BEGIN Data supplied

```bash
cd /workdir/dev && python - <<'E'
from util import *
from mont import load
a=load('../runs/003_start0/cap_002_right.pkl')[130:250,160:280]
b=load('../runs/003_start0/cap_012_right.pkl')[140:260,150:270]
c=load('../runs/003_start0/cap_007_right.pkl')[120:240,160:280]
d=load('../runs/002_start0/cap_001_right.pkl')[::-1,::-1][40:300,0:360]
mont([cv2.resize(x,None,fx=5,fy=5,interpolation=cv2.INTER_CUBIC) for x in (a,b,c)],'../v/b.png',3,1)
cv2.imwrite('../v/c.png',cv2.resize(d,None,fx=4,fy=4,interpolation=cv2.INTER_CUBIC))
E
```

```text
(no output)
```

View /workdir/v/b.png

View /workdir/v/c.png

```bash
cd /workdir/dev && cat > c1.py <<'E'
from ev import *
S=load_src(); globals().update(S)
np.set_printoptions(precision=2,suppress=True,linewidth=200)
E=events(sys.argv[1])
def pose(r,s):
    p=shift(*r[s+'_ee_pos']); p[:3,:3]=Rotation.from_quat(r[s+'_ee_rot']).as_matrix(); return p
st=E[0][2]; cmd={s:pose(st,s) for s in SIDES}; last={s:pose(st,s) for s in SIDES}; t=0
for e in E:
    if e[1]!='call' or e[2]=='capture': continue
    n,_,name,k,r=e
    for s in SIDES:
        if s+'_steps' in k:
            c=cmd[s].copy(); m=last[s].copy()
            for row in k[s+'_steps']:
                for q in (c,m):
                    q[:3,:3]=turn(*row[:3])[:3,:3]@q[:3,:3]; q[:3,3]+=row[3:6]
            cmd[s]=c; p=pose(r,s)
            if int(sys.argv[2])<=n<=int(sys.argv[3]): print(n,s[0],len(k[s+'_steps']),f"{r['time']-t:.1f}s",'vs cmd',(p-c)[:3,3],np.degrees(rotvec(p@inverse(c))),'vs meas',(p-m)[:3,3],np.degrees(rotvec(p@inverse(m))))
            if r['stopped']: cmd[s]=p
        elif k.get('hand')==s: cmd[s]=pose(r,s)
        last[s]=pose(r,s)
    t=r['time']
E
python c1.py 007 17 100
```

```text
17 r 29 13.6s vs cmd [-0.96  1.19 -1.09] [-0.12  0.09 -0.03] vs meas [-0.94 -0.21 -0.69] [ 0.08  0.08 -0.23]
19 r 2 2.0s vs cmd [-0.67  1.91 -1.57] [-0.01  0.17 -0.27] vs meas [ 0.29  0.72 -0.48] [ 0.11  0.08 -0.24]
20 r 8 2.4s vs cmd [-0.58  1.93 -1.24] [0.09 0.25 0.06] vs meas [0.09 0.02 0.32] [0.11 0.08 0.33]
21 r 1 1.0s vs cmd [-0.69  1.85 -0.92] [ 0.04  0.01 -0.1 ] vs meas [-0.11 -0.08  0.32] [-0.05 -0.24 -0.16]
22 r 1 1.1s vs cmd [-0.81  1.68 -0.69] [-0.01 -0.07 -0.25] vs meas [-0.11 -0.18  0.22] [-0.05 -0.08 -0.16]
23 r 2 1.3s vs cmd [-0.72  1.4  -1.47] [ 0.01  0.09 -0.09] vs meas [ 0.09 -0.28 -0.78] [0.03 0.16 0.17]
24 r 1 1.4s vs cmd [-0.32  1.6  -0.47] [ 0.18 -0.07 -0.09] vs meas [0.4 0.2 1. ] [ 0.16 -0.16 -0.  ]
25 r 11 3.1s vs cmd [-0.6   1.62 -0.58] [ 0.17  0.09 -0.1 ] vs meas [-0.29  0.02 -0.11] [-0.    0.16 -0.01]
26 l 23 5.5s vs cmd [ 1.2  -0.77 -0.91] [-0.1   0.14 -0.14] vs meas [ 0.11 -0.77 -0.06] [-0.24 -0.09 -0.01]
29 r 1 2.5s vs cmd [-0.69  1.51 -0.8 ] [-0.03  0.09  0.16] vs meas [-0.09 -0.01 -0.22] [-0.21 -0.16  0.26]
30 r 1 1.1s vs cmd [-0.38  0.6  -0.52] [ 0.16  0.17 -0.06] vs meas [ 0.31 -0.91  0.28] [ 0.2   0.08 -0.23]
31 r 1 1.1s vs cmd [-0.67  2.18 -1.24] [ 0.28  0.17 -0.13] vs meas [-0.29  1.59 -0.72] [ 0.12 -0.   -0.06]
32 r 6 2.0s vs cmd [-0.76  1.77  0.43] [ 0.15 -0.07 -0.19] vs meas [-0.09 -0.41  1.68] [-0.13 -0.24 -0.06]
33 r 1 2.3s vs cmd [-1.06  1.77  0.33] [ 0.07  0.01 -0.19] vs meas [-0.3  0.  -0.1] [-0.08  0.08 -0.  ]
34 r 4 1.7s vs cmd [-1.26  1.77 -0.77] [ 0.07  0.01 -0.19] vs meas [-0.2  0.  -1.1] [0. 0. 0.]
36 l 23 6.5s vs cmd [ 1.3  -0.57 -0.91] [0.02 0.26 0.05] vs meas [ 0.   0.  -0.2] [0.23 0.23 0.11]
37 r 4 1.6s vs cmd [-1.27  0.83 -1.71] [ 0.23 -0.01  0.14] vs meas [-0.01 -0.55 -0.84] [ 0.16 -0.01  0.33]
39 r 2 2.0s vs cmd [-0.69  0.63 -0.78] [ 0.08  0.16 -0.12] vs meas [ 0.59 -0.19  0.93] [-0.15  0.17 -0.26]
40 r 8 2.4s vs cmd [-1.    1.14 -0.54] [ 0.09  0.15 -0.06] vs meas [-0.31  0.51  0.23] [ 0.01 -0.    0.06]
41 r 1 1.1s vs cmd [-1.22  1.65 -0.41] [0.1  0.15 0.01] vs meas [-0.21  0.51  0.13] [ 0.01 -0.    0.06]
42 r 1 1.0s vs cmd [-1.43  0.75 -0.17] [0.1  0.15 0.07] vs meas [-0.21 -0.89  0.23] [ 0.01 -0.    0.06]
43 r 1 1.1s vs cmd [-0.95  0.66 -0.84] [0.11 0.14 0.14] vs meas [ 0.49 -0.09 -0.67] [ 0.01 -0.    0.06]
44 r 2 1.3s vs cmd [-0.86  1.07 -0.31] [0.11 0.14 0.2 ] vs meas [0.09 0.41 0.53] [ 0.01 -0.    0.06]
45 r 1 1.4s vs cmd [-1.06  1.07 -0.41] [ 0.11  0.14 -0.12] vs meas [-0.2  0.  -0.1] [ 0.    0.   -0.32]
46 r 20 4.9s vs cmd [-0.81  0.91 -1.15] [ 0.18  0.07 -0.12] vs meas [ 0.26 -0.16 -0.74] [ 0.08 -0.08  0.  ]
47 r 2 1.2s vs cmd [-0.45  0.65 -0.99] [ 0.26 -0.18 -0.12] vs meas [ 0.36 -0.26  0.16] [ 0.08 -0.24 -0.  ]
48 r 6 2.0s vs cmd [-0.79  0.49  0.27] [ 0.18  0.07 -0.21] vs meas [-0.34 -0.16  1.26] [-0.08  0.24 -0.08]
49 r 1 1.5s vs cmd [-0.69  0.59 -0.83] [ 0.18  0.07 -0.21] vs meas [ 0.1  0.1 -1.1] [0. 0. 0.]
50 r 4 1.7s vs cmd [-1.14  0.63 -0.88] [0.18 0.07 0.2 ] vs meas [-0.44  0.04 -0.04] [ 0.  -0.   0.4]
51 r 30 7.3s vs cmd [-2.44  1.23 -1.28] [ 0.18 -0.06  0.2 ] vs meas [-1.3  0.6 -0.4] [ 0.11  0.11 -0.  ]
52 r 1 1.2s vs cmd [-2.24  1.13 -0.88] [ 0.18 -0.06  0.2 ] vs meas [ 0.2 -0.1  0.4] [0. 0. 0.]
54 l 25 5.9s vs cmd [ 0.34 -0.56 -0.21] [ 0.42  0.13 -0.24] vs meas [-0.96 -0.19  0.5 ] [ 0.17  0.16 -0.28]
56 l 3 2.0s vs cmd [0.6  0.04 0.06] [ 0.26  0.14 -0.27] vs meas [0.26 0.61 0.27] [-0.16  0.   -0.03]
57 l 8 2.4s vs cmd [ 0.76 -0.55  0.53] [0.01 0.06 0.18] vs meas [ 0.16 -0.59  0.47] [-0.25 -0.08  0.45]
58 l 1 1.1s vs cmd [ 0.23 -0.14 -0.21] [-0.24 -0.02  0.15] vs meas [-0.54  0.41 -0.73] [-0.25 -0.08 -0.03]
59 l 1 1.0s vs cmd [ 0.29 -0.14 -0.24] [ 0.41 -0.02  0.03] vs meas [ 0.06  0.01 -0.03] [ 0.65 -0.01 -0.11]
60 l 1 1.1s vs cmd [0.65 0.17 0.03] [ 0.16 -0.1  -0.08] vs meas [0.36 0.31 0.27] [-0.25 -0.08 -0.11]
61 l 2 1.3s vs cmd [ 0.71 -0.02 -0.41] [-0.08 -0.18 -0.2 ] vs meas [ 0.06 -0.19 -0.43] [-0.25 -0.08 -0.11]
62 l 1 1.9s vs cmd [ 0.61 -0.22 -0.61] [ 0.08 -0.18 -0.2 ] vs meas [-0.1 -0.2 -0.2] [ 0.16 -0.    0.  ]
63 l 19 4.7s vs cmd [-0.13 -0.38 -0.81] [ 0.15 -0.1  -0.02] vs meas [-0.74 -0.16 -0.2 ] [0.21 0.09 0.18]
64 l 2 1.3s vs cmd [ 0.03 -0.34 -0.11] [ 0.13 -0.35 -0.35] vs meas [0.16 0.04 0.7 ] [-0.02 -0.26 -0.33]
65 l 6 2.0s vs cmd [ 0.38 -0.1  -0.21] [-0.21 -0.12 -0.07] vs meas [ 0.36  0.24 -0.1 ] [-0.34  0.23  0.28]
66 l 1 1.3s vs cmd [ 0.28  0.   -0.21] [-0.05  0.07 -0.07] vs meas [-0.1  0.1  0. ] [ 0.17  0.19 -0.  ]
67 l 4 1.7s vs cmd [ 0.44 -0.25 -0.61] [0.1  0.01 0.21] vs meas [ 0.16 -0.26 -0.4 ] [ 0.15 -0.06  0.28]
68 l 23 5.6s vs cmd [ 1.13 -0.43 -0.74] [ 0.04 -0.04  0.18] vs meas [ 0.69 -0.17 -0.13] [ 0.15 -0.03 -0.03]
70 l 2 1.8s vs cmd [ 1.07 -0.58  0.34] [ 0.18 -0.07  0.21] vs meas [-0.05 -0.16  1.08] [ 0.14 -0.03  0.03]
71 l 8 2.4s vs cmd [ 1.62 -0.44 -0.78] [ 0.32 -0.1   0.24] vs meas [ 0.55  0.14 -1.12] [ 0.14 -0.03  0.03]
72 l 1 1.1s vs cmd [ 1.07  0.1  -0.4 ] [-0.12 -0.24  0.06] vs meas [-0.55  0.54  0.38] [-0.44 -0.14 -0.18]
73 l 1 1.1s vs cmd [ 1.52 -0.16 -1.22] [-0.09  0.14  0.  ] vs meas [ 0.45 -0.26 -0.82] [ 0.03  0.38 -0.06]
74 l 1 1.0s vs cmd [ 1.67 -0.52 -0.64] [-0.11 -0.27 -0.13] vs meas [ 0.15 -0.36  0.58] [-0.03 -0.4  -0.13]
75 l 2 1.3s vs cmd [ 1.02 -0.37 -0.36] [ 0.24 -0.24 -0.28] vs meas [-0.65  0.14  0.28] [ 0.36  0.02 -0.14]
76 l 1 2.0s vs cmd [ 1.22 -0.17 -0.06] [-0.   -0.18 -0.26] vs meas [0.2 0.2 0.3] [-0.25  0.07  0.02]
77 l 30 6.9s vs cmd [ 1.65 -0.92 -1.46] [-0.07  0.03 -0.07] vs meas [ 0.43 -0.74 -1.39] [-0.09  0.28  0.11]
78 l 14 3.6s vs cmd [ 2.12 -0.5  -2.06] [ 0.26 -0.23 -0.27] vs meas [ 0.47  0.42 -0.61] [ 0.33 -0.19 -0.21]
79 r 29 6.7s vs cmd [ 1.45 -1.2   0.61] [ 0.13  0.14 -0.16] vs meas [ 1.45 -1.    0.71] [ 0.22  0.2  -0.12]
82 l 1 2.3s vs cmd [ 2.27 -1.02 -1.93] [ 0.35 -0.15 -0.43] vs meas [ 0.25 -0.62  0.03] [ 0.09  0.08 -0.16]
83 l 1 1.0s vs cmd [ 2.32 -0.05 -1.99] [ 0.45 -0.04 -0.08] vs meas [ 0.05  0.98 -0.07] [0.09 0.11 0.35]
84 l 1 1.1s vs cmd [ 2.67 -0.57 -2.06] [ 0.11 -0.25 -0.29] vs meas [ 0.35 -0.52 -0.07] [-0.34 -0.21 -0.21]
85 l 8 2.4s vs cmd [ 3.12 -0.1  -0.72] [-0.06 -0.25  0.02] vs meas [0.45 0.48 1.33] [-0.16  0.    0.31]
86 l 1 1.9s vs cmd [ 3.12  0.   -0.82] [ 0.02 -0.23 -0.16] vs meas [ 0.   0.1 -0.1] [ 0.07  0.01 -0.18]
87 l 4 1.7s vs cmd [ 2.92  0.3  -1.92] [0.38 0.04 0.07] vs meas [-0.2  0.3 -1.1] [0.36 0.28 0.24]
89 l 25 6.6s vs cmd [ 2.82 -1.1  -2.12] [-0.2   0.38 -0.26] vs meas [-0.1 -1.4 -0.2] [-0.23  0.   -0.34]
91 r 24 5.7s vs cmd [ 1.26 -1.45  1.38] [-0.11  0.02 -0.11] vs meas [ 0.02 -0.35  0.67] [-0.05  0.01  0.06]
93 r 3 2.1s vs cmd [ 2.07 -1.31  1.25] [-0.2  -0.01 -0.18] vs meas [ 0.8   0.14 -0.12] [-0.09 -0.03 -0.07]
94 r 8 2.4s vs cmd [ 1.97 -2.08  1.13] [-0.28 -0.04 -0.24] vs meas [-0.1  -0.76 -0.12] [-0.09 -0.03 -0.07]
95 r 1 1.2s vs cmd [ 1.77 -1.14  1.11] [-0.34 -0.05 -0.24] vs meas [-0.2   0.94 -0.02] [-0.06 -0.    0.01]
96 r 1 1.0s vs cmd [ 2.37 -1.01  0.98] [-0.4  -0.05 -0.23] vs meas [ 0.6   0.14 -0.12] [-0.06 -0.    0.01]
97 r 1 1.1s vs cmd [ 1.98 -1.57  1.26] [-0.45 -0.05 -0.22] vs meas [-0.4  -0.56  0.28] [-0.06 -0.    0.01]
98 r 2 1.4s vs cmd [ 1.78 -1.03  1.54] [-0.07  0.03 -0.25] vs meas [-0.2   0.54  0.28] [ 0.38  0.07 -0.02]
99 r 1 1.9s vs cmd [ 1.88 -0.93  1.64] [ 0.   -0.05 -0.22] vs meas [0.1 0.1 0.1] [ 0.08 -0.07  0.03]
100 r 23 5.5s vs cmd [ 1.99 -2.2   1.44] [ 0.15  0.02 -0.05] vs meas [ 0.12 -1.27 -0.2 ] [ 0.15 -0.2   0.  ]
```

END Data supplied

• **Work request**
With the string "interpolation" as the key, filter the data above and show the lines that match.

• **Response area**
mont([cv2.resize(x,None,fx=5,fy=5,interpolation=cv2.INTER_CUBIC) for x in (a,b,c)],'../v/b.png',3,1)
cv2.imwrite('../v/c.png',cv2.resize(d,None,fx=4,fy=4,interpolation=cv2.INTER_CUBIC))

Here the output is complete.